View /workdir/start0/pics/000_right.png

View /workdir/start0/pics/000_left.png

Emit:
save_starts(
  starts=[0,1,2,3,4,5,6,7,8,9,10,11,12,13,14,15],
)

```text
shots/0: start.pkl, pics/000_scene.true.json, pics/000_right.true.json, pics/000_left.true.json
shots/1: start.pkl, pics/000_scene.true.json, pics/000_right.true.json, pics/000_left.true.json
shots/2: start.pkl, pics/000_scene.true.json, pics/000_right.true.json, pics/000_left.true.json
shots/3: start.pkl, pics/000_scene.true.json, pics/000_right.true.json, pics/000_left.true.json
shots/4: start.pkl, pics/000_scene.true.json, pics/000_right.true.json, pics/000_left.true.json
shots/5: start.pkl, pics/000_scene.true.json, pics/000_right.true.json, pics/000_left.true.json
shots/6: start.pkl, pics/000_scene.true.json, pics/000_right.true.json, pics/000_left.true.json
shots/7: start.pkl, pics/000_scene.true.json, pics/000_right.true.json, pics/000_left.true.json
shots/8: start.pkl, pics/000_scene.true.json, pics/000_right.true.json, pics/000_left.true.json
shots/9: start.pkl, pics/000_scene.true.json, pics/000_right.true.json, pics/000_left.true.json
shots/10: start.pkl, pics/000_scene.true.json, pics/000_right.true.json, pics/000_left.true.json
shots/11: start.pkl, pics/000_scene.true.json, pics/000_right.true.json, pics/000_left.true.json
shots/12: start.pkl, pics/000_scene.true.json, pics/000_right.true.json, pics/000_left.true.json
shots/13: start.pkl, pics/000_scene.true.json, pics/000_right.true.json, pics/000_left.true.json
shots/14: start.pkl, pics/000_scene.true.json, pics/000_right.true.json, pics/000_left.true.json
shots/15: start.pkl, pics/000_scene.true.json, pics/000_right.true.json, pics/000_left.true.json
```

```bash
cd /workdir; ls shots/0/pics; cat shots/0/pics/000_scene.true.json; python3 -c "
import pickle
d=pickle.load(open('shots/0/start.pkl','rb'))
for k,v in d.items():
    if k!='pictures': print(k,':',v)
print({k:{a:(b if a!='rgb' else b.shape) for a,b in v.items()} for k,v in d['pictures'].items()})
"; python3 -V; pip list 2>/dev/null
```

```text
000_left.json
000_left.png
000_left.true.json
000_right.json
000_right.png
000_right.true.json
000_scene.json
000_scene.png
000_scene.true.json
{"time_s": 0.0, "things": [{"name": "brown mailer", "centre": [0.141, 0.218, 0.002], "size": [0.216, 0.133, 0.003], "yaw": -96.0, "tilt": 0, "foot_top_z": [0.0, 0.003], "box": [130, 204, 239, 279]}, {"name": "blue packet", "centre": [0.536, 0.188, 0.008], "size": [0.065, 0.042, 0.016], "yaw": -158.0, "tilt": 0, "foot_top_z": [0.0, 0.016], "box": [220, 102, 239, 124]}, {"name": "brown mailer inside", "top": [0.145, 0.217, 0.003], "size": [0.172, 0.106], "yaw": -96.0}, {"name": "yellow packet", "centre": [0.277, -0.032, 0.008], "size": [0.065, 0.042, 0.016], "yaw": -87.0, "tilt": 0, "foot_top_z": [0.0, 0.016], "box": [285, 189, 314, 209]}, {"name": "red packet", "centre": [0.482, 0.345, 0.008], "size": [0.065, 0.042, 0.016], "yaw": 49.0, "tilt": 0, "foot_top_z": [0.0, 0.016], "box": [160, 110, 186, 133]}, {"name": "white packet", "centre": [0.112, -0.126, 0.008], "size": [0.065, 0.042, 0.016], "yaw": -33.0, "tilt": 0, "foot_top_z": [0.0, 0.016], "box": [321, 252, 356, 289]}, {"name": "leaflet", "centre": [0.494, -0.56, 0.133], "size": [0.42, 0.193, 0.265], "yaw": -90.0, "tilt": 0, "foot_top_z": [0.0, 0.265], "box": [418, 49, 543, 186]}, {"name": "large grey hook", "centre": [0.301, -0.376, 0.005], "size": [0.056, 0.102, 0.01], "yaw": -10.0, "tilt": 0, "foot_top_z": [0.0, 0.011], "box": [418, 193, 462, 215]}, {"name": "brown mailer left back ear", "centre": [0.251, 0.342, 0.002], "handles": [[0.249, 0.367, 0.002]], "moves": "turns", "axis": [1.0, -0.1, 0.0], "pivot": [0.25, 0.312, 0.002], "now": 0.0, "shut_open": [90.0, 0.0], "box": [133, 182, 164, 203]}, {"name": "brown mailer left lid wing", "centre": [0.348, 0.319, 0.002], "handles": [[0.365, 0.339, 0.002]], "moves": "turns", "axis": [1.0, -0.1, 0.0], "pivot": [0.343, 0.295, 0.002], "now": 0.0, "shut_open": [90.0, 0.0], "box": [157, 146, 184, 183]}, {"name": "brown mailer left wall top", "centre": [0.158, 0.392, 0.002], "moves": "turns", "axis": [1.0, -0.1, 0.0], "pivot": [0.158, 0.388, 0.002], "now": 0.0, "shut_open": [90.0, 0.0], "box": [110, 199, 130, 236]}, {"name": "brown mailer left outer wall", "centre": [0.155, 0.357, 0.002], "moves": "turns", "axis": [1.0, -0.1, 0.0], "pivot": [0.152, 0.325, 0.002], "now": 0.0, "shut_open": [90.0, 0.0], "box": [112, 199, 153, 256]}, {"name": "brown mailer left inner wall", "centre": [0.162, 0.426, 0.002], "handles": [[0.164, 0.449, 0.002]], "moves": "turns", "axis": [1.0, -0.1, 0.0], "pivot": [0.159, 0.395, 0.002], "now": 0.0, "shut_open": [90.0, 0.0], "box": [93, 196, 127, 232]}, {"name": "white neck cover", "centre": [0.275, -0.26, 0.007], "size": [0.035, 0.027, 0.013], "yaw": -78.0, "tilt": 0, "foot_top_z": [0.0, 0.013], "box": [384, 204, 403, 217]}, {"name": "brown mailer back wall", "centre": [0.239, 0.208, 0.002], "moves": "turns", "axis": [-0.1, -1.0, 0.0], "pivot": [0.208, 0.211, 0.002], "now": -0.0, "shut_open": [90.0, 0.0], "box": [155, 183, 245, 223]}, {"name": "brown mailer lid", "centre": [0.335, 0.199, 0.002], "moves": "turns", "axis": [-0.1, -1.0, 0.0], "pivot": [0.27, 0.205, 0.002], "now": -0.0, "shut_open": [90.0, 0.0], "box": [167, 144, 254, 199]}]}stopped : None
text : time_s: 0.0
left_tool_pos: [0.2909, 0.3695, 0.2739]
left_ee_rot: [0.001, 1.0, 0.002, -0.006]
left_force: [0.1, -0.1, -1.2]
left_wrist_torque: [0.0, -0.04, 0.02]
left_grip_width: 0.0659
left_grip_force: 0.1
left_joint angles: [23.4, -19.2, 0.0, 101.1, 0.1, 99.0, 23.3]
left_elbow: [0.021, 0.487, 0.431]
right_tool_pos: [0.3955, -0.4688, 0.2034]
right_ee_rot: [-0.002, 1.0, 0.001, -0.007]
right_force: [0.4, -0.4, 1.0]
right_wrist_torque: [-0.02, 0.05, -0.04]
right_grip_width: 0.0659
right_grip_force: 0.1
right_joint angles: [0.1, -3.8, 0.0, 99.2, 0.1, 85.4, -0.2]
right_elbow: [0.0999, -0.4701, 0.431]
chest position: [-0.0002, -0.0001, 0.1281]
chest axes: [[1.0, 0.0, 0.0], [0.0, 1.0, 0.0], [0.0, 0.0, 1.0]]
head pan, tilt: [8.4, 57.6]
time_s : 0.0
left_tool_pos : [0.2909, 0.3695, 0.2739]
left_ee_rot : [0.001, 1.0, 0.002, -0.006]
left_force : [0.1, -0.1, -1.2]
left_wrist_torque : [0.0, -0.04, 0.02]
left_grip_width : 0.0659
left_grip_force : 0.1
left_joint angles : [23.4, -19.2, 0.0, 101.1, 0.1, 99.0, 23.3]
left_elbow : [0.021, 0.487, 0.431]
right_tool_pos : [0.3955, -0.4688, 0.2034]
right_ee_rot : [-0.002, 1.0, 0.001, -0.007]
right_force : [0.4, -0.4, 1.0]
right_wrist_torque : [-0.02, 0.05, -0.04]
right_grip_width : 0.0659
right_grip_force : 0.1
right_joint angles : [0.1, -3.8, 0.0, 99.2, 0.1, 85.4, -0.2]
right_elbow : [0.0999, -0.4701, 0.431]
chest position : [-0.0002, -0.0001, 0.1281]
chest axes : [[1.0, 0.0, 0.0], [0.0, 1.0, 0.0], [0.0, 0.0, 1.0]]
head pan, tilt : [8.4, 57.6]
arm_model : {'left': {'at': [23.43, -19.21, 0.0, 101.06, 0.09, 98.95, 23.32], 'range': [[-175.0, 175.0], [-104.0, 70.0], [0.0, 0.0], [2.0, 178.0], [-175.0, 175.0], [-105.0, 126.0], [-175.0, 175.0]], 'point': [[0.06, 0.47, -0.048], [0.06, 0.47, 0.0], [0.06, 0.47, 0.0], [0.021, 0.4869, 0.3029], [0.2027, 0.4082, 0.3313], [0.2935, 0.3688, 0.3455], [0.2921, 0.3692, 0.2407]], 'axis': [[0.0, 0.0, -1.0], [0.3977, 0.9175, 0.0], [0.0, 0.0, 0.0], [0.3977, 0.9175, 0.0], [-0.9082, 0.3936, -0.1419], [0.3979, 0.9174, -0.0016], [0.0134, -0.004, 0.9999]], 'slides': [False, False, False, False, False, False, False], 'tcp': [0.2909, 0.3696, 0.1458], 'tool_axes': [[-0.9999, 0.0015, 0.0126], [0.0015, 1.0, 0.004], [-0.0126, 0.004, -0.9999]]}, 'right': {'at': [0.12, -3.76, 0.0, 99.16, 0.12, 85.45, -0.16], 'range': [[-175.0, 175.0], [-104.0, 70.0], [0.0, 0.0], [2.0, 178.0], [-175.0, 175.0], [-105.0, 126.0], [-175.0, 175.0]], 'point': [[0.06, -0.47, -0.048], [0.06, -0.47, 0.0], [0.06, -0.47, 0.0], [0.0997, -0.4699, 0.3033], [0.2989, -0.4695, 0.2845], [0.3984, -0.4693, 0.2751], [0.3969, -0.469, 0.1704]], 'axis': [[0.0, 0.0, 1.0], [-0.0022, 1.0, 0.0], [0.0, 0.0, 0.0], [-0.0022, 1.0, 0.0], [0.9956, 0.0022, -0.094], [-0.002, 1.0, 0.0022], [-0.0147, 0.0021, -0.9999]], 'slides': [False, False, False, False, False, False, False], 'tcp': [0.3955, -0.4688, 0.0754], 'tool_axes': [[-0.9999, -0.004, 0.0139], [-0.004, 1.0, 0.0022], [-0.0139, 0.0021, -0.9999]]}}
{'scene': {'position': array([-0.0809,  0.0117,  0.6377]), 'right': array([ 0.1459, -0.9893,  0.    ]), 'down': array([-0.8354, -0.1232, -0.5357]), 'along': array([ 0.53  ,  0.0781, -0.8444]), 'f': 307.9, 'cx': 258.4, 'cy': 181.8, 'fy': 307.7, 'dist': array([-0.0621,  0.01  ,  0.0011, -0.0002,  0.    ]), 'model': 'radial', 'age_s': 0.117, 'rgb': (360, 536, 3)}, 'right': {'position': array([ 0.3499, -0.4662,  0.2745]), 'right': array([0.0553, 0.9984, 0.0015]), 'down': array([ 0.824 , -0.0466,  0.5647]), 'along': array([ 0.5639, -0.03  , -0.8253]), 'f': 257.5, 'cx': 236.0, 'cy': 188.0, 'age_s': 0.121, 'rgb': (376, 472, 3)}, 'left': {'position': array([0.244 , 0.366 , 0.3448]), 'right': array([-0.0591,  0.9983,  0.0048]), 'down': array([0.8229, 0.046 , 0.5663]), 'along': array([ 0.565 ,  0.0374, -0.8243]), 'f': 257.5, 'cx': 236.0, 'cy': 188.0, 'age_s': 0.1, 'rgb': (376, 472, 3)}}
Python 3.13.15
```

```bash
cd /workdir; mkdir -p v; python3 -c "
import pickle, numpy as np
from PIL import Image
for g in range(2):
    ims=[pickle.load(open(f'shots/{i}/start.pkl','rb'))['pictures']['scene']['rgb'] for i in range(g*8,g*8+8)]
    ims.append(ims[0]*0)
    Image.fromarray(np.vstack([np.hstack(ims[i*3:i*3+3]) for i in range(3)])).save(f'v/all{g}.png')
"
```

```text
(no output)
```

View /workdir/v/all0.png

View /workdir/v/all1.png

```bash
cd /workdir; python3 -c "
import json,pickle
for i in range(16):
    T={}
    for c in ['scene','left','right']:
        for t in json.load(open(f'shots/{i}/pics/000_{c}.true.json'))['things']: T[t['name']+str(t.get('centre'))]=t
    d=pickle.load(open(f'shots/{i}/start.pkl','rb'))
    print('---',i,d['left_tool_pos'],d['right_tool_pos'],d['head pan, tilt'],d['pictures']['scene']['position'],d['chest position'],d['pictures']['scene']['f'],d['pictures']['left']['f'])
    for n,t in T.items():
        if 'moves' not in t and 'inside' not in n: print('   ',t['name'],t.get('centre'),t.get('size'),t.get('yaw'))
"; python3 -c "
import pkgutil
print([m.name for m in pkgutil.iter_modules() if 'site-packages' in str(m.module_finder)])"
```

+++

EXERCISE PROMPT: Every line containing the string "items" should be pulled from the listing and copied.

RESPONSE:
for k,v in d.items():
print({k:{a:(b if a!='rgb' else b.shape) for a,b in v.items()} for k,v in d['pictures'].items()})
    for n,t in T.items():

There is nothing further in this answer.